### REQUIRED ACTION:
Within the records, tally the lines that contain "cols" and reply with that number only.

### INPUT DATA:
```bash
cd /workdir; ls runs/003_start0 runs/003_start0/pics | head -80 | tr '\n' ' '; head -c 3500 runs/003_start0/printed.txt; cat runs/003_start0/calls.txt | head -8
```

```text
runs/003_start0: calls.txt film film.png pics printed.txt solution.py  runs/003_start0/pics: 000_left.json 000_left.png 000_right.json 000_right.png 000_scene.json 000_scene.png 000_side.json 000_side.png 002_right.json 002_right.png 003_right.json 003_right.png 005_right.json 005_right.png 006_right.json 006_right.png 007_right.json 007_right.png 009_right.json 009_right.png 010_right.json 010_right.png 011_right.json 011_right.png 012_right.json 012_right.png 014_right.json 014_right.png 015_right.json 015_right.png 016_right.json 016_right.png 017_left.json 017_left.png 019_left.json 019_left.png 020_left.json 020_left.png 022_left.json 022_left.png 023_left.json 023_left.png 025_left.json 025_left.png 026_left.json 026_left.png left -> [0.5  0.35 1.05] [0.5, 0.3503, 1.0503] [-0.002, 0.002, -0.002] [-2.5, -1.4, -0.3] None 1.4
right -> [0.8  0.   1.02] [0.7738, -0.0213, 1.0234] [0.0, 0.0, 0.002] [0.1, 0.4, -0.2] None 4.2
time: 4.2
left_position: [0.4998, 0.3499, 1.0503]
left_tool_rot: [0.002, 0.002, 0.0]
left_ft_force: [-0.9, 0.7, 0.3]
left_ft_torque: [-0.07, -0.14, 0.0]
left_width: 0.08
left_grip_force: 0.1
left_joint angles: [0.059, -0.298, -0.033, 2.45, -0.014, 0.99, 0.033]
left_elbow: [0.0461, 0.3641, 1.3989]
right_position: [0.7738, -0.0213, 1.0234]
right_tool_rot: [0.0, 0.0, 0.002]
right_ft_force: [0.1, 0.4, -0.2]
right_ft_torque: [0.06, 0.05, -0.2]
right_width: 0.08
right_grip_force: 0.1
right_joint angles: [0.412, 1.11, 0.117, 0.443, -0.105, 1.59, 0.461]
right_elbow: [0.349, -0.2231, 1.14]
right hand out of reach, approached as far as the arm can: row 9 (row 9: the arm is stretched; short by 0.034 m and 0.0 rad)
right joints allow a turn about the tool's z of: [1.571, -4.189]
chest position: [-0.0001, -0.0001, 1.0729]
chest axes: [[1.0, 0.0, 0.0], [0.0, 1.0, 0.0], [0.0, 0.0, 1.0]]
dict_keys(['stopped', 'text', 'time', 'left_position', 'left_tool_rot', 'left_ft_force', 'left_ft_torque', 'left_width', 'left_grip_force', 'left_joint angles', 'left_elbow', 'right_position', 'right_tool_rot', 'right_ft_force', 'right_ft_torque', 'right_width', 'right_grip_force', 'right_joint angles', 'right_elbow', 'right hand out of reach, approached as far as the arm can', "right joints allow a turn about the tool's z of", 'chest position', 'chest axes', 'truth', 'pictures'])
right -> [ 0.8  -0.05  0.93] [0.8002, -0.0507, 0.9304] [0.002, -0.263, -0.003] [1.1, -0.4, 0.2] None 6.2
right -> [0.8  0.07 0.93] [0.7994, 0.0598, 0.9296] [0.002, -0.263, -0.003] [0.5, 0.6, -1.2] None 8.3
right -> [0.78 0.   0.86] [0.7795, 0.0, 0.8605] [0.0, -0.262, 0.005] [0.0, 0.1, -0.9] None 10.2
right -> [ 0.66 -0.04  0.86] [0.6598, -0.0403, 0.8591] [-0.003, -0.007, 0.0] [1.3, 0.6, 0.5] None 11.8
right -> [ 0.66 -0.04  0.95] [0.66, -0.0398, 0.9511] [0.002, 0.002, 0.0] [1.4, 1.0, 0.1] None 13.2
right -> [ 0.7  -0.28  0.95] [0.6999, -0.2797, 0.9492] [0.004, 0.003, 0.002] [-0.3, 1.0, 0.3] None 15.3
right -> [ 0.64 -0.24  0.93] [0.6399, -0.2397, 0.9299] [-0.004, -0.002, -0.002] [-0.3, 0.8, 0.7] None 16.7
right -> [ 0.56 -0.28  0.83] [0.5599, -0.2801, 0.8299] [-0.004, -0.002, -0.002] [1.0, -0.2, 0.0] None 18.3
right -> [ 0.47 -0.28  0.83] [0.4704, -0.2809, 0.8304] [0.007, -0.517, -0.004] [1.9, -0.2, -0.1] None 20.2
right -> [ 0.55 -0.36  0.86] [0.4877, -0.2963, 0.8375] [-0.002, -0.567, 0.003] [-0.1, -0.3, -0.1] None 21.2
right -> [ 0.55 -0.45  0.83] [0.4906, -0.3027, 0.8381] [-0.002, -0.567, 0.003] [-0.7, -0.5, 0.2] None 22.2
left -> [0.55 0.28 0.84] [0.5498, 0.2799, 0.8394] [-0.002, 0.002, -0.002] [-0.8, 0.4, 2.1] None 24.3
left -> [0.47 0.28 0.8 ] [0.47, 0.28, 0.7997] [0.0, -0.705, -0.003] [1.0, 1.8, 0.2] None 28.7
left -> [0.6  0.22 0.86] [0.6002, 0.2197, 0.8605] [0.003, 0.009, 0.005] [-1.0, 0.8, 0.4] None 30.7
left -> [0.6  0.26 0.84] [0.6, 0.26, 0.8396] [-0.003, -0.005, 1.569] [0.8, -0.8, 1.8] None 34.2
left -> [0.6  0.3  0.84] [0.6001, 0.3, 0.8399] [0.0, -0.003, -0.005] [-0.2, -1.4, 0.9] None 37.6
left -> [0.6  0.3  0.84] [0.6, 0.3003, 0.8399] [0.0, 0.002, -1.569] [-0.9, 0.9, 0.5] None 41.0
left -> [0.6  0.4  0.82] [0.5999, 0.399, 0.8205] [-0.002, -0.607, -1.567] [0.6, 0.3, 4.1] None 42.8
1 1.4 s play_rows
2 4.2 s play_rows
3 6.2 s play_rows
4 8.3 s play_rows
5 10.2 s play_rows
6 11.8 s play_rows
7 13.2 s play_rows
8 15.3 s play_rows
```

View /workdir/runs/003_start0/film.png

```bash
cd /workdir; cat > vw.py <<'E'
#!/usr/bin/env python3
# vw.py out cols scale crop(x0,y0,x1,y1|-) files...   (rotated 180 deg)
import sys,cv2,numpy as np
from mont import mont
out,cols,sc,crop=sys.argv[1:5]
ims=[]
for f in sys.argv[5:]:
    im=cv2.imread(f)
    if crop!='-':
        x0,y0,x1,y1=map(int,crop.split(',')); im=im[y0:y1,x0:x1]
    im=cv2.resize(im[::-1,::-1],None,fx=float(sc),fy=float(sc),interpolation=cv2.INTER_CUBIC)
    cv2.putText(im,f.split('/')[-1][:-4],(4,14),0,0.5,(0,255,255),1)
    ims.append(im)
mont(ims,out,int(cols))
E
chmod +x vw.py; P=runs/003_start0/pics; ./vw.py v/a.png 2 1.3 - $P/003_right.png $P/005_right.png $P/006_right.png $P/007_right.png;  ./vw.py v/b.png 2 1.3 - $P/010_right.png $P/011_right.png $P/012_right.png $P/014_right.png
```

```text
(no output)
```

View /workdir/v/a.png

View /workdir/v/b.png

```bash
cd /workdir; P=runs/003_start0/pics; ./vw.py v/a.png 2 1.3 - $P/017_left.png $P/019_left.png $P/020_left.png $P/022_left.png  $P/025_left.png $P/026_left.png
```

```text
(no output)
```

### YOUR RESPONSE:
3